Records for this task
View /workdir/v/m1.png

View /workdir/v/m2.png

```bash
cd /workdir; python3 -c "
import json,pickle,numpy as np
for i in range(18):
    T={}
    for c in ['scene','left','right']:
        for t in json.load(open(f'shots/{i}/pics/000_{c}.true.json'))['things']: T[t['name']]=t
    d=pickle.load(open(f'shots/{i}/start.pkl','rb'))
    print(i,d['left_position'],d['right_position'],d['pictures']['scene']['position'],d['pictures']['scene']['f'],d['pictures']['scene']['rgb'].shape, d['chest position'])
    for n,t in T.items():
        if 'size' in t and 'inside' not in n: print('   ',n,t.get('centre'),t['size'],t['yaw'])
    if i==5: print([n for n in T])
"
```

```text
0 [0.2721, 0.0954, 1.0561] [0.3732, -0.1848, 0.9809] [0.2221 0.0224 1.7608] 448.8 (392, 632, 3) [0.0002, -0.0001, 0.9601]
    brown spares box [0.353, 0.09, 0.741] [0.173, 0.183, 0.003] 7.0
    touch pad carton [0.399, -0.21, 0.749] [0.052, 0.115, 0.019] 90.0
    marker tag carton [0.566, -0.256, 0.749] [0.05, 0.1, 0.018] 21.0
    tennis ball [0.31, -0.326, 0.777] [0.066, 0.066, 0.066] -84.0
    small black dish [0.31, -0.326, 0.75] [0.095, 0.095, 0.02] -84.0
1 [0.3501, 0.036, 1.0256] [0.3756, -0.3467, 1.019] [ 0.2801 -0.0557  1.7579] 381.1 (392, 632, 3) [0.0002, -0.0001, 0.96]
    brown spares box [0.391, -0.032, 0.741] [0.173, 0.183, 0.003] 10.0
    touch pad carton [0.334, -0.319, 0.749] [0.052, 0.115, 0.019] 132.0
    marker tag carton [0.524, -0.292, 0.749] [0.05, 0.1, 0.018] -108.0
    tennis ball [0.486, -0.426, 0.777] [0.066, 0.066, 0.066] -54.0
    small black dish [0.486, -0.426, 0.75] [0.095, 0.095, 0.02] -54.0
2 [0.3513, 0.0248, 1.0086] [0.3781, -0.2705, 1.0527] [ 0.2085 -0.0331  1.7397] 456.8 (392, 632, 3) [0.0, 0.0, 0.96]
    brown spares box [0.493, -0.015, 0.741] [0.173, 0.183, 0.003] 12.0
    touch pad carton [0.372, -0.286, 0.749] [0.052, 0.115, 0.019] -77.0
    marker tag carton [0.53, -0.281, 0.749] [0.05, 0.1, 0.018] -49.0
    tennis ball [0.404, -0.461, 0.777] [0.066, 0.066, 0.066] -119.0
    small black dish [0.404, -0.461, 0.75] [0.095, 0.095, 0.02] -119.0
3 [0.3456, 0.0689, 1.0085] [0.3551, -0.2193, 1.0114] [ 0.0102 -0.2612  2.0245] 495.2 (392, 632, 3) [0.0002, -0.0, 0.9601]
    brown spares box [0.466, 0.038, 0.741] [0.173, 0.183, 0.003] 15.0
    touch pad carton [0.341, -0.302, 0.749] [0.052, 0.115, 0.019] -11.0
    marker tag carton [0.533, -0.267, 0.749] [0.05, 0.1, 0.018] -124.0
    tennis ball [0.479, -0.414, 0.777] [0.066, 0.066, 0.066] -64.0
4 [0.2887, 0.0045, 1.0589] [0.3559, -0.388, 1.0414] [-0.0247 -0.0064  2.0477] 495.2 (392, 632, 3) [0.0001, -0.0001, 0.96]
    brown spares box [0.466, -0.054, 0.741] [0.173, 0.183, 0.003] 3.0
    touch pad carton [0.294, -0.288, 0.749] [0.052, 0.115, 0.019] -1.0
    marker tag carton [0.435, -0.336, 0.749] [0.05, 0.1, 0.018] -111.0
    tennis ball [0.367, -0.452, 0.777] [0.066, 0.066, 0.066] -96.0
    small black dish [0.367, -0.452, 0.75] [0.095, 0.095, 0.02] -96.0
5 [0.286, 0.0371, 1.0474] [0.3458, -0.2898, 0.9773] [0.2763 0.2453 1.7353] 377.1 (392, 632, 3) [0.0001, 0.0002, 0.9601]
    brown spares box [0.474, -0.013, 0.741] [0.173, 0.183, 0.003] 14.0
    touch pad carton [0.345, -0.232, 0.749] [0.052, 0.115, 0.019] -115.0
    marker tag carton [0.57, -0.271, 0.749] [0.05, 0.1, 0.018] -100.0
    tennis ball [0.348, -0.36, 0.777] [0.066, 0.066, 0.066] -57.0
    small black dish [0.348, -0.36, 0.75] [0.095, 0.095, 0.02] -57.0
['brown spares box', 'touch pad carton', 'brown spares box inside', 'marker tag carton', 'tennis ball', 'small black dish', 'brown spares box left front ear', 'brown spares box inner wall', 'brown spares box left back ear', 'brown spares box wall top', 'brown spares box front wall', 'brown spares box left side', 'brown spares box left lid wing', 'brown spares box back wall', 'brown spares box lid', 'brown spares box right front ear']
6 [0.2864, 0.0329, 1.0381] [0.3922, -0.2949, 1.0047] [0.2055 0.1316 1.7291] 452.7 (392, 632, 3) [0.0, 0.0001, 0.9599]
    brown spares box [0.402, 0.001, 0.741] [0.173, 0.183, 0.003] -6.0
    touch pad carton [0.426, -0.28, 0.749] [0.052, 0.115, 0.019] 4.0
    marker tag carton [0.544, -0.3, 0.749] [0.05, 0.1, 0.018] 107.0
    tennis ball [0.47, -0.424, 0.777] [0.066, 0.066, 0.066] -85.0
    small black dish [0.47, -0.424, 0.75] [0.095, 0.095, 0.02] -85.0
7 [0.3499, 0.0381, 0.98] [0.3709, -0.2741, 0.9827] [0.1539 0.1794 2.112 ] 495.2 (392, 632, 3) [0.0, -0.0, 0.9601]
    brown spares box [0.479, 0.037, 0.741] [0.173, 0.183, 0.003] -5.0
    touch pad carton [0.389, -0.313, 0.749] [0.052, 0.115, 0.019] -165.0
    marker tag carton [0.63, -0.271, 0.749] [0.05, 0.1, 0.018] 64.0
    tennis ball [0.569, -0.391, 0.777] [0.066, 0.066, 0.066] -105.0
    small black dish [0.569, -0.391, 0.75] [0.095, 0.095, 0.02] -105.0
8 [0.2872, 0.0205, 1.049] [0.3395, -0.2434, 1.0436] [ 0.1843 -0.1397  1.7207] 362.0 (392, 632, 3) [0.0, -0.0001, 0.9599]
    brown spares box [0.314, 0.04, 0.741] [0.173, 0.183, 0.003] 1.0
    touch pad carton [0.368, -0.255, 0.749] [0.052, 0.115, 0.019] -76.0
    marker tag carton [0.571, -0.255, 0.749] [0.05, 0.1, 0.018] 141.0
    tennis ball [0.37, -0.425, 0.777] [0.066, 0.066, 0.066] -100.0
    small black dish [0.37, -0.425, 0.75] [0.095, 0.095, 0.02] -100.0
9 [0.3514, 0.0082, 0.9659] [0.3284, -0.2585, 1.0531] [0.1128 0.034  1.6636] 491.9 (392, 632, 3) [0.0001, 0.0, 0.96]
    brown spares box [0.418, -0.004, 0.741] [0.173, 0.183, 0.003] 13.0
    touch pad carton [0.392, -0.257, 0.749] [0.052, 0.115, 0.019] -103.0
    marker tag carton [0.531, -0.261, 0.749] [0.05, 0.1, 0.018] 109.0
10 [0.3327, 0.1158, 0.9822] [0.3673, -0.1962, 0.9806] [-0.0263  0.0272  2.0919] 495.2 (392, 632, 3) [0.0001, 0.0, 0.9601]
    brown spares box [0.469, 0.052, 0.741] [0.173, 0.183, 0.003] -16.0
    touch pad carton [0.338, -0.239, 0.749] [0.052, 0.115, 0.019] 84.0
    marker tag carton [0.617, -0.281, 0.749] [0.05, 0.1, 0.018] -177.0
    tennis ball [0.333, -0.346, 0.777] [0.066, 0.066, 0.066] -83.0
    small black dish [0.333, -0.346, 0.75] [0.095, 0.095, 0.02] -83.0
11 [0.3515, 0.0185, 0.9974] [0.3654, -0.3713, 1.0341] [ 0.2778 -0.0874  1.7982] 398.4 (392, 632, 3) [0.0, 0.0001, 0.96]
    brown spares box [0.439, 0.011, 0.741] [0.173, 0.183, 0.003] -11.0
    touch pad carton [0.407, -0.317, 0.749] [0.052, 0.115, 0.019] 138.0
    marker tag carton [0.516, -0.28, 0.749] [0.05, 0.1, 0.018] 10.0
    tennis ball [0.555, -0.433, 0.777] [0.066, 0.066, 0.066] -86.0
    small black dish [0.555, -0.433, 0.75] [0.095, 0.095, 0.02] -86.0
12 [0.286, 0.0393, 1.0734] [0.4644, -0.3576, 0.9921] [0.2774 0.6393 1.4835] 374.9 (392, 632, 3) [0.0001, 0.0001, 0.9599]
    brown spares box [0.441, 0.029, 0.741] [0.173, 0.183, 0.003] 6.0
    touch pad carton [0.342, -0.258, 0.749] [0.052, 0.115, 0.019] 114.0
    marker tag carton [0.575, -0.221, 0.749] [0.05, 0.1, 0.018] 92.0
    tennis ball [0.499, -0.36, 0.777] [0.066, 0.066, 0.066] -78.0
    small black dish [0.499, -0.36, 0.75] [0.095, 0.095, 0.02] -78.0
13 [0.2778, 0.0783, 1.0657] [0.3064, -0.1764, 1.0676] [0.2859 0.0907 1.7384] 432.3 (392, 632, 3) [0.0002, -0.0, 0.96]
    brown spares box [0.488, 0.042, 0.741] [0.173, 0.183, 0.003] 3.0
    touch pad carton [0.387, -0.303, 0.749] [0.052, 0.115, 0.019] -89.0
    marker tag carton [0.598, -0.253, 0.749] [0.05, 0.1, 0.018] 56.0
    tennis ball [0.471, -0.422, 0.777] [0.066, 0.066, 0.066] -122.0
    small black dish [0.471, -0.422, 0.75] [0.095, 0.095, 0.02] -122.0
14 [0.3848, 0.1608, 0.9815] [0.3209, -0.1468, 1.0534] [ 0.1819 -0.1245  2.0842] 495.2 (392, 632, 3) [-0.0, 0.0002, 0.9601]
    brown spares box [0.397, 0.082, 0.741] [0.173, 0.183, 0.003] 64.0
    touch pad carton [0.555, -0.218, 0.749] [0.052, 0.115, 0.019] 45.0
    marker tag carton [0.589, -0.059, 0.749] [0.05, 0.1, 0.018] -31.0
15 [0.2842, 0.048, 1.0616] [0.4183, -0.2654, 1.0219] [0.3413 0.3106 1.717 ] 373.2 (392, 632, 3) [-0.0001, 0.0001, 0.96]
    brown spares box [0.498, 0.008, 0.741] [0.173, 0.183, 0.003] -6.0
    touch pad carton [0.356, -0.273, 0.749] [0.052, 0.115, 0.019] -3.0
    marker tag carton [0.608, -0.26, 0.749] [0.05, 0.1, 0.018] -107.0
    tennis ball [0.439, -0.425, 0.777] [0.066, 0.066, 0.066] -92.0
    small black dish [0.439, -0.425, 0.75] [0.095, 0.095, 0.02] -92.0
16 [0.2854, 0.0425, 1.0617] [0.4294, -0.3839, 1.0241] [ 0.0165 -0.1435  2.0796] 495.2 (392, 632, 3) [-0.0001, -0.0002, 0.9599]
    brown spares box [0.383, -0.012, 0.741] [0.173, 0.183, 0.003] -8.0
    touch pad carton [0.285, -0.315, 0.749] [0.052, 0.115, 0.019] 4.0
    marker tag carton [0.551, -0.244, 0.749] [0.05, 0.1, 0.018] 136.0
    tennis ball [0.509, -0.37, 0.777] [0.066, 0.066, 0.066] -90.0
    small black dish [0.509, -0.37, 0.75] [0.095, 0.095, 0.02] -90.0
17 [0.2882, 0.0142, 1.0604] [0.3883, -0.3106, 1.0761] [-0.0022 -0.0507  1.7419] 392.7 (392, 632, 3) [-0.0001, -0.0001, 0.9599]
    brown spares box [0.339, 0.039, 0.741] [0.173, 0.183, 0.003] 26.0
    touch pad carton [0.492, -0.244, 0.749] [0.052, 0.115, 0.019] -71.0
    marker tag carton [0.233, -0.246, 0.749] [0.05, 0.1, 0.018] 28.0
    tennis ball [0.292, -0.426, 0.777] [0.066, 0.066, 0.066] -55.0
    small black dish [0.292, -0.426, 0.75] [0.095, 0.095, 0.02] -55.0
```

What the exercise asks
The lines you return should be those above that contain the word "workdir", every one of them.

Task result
View /workdir/v/m1.png
View /workdir/v/m2.png
cd /workdir; python3 -c "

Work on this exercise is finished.